Table 7 PSM estimates of the wage premium from language skills.

8 Conclusions

The analysis presented above shows that, in general, FLS yield a positive wage premium to Poles. Yet, the size of this premium is strongly differentiated by the language. In Poland, a high wage premium can be obtained from the advanced command of Spanish, French, and Italian (32%, 22%, and 15%, respectively), which is most likely due to the fact that the supply of individuals fluent in these languages is low when compared to demand. There are many individuals fluent in English or German in Poland and, presumably, this is why the wage premium is relatively modest with respect to these two languages (11% and 12%, respectively). Fluency in Russian, on the other hand, is not rewarded at all on the Polish labour market. This is likely due to the small demand in relation to the supply.

From a theoretical point of view, these findings may be interpreted using two alternative approaches. According to the human capital theory, the positive correlation between FLS and earnings may result from the higher productivity of individuals proficient in foreign languages, which is rewarded by the employers demanding these skills. The alternative explanation is based on the signalling hypothesis: proficiency in foreign languages may be a signal of higher abilities and, thus, employers may pay higher wages to individuals with high FLS skills in order to employ those most able, even if FLS are not necessary at work. As my methodology does not allow us to identify the casual effect of learning foreign languages, I cannot claim that FLS have an impact on productivity. Nevertheless, individuals who invest in their language skills can expect to earn higher wages in the future, either due to higher productivity or due to signalling higher abilities. However, in order to assess whether it worth investing in FLS, one would need to compare the total wage gains to the total cost of this investment.

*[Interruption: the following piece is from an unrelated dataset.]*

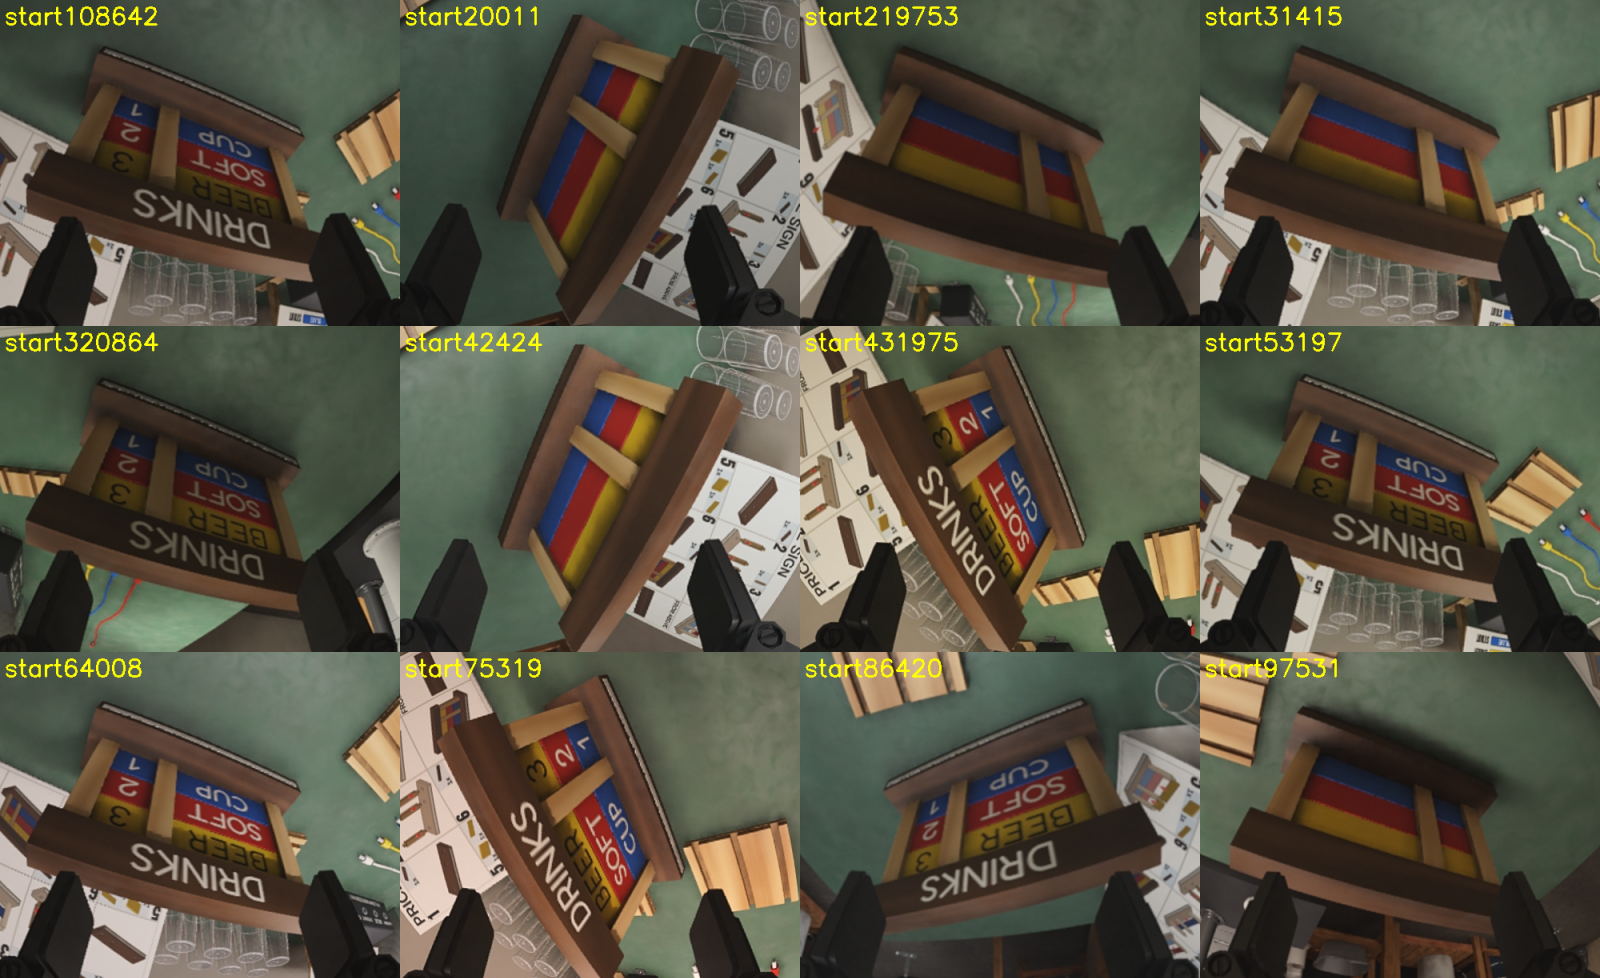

Obviously, my results are subject to a number of limitations. First, both the level of FLS and the amount of earnings are declared by respondents; consequently, they may be subject to various sources of measurement error, such as misreporting or misclassification. Second, I do not claim to identify a causal effect of learning foreign languages by Poles. My results are rather descriptive in the sense that they show a positive correlation between FLS and earnings. Most likely, the results are biased due to unobservable heterogeneity, as neither OLS nor PSM estimation allows for the elimination of this kind of bias completely.